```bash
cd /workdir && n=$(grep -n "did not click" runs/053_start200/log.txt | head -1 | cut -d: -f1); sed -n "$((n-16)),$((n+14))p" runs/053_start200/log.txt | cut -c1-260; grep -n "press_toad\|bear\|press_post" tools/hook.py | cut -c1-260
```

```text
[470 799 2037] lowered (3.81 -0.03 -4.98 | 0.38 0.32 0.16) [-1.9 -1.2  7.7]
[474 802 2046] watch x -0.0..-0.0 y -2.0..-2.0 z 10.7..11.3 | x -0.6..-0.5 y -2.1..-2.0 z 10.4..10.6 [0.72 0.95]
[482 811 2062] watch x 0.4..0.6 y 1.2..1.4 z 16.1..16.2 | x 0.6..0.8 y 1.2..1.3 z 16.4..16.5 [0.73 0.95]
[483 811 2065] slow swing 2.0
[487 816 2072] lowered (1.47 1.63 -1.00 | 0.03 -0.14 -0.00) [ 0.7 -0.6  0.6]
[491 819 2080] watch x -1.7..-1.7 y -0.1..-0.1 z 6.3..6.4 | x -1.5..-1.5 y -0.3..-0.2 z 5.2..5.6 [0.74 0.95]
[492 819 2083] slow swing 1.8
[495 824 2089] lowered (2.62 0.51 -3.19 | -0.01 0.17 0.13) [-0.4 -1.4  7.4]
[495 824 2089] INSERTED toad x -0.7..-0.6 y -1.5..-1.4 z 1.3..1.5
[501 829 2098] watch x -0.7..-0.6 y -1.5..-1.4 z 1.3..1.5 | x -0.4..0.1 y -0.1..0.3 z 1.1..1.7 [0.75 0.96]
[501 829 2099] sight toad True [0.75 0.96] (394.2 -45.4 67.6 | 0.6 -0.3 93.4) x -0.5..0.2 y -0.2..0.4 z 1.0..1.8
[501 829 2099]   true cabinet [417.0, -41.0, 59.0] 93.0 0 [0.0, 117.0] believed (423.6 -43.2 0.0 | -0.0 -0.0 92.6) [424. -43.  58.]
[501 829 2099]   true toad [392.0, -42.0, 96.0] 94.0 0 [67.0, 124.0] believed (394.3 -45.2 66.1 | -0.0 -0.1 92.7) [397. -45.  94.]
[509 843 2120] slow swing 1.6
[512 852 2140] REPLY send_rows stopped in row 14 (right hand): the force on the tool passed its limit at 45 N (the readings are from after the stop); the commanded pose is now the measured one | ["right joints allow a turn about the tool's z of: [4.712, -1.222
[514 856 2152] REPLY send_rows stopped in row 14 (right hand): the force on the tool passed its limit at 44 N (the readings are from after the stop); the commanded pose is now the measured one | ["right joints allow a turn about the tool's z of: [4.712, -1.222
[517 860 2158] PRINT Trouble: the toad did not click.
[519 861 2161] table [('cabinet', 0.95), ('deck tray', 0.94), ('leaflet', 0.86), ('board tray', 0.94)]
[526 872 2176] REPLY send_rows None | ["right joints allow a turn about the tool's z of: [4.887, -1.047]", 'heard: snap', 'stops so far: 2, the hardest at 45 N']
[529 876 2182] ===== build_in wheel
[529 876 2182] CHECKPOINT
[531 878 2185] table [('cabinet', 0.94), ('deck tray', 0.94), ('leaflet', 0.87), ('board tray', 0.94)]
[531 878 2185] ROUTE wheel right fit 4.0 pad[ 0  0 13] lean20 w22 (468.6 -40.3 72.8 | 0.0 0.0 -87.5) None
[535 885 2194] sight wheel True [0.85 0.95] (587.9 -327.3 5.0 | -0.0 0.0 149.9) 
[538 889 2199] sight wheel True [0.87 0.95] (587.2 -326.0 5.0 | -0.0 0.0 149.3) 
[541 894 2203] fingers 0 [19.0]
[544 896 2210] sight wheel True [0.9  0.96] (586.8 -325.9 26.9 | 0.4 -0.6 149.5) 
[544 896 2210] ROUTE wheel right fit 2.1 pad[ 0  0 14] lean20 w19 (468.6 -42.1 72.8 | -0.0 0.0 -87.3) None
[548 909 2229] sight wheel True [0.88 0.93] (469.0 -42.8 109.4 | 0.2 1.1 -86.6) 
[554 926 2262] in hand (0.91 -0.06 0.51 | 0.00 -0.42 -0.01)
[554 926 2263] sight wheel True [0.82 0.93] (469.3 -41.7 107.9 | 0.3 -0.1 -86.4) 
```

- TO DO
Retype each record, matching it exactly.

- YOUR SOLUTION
```bash
cd /workdir && n=$(grep -n "did not click" runs/053_start200/log.txt | head -1 | cut -d: -f1); sed -n "$((n-16)),$((n+14))p" runs/053_start200/log.txt | cut -c1-260; grep -n "press_toad\|bear\|press_post" tools/hook.py | cut -c1-260
```

```text
[470 799 2037] lowered (3.81 -0.03 -4.98 | 0.38 0.32 0.16) [-1.9 -1.2  7.7]
[474 802 2046] watch x -0.0..-0.0 y -2.0..-2.0 z 10.7..11.3 | x -0.6..-0.5 y -2.1..-2.0 z 10.4..10.6 [0.72 0.95]
[482 811 2062] watch x 0.4..0.6 y 1.2..1.4 z 16.1..16.2 | x 0.6..0.8 y 1.2..1.3 z 16.4..16.5 [0.73 0.95]
[483 811 2065] slow swing 2.0
[487 816 2072] lowered (1.47 1.63 -1.00 | 0.03 -0.14 -0.00) [ 0.7 -0.6  0.6]
[491 819 2080] watch x -1.7..-1.7 y -0.1..-0.1 z 6.3..6.4 | x -1.5..-1.5 y -0.3..-0.2 z 5.2..5.6 [0.74 0.95]
[492 819 2083] slow swing 1.8
[495 824 2089] lowered (2.62 0.51 -3.19 | -0.01 0.17 0.13) [-0.4 -1.4  7.4]
[495 824 2089] INSERTED toad x -0.7..-0.6 y -1.5..-1.4 z 1.3..1.5
[501 829 2098] watch x -0.7..-0.6 y -1.5..-1.4 z 1.3..1.5 | x -0.4..0.1 y -0.1..0.3 z 1.1..1.7 [0.75 0.96]
[501 829 2099] sight toad True [0.75 0.96] (394.2 -45.4 67.6 | 0.6 -0.3 93.4) x -0.5..0.2 y -0.2..0.4 z 1.0..1.8
[501 829 2099]   true cabinet [417.0, -41.0, 59.0] 93.0 0 [0.0, 117.0] believed (423.6 -43.2 0.0 | -0.0 -0.0 92.6) [424. -43.  58.]
[501 829 2099]   true toad [392.0, -42.0, 96.0] 94.0 0 [67.0, 124.0] believed (394.3 -45.2 66.1 | -0.0 -0.1 92.7) [397. -45.  94.]
[509 843 2120] slow swing 1.6
[512 852 2140] REPLY send_rows stopped in row 14 (right hand): the force on the tool passed its limit at 45 N (the readings are from after the stop); the commanded pose is now the measured one | ["right joints allow a turn about the tool's z of: [4.712, -1.222
[514 856 2152] REPLY send_rows stopped in row 14 (right hand): the force on the tool passed its limit at 44 N (the readings are from after the stop); the commanded pose is now the measured one | ["right joints allow a turn about the tool's z of: [4.712, -1.222
[517 860 2158] PRINT Trouble: the toad did not click.
[519 861 2161] table [('cabinet', 0.95), ('deck tray', 0.94), ('leaflet', 0.86), ('board tray', 0.94)]
[526 872 2176] REPLY send_rows None | ["right joints allow a turn about the tool's z of: [4.887, -1.047]", 'heard: snap', 'stops so far: 2, the hardest at 45 N']
[529 876 2182] ===== build_in wheel
[529 876 2182] CHECKPOINT
[531 878 2185] table [('cabinet', 0.94), ('deck tray', 0.94), ('leaflet', 0.87), ('board tray', 0.94)]
[531 878 2185] ROUTE wheel right fit 4.0 pad[ 0  0 13] lean20 w22 (468.6 -40.3 72.8 | 0.0 0.0 -87.5) None
[535 885 2194] sight wheel True [0.85 0.95] (587.9 -327.3 5.0 | -0.0 0.0 149.9) 
[538 889 2199] sight wheel True [0.87 0.95] (587.2 -326.0 5.0 | -0.0 0.0 149.3) 
[541 894 2203] fingers 0 [19.0]
[544 896 2210] sight wheel True [0.9  0.96] (586.8 -325.9 26.9 | 0.4 -0.6 149.5) 
[544 896 2210] ROUTE wheel right fit 2.1 pad[ 0  0 14] lean20 w19 (468.6 -42.1 72.8 | -0.0 0.0 -87.3) None
[548 909 2229] sight wheel True [0.88 0.93] (469.0 -42.8 109.4 | 0.2 1.1 -86.6) 
[554 926 2262] in hand (0.91 -0.06 0.51 | 0.00 -0.42 -0.01)
[554 926 2263] sight wheel True [0.82 0.93] (469.3 -41.7 107.9 | 0.3 -0.1 -86.4) 
```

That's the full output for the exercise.